As some wise soul (whose name I didn’t catch) pointed out shouldn’t we stop fighting each other and all the debating of whose version of feminism is the most correct or purest, and focus on the folks out there who are really our enemies (like the folks responsible for this right here)?

Anyhoo, moving on…

The Sex and Religion (i.e. Christianity) session, led by Kody Hersh was the last discussion I attended and it was a good one. Kody used scripture from the Bible to highlight the fact that sexuality was often celebrated in the Bible, as well as the fact that Jesus never touched on homosexuality, pre-marital sex or rules guiding relationships. But the stand out moment for me was when he asked us to partner up to discuss…

What were the positive impacts of religion on sex?

For a more than minute I was completely stumped. In fact, my whole body balked at the notion. The idea that religion could have a positive impact on sex was pretty much unfathomable to me. I had easily rattled off all of religion’s repressive and negative influences on sex moments before, but I had to think long and hard before I came up with something positive.

The experience opened my eyes to my own very biased views about religion. And they were opened even more when at the end of the session another attendee pointed out how refreshing it was to come to a conference about sex and be able to say Jesus without the building catching fire.
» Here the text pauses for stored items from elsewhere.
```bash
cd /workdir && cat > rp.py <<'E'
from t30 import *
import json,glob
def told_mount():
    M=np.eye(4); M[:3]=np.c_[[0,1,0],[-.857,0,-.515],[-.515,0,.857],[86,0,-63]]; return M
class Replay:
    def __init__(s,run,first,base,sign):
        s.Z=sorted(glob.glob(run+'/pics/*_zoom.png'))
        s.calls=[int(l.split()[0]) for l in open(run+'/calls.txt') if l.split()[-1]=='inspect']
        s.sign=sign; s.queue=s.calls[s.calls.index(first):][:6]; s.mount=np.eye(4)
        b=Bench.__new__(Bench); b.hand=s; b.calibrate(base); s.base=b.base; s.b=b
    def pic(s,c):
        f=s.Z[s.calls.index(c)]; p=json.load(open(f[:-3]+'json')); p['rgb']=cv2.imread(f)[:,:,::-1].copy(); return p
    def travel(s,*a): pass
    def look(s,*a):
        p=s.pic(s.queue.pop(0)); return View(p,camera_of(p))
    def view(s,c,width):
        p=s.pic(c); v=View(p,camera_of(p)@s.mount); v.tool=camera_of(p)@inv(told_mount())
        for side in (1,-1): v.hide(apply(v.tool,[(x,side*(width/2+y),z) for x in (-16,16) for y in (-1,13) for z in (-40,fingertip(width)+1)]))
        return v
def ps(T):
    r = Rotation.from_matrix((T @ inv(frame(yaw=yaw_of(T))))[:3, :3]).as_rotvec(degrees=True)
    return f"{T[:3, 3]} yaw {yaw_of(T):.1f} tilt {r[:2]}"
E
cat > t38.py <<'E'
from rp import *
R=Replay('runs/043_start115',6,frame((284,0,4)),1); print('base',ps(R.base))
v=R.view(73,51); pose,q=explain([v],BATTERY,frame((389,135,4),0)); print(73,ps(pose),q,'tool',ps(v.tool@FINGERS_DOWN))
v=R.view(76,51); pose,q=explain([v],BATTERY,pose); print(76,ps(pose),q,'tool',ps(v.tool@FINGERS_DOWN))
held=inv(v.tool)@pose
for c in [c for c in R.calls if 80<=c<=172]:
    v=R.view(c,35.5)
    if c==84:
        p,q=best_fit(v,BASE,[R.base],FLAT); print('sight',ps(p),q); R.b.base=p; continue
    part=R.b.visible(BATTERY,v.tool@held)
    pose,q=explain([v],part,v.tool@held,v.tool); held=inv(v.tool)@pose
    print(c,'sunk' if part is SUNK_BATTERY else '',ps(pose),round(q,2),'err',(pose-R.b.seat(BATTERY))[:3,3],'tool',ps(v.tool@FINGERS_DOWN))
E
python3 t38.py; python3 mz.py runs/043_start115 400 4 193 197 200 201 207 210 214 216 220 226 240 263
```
The exclusion of religion in sex positive spheres had never even crossed my mind. Clearly, I need to participate in such discussions need more often.

Okay, I’m about to wrap this one up, but before I do let me say this…

Based on the great response and overwhelmingly positive feedback it looks like Playground will be happening again next year (HOO-F’IN-RAY!). I plan to be there for sure, and you should too. That is if you’re smart, consider yourself to be even a little bit sex positive, and you like to have loads of F-U-N.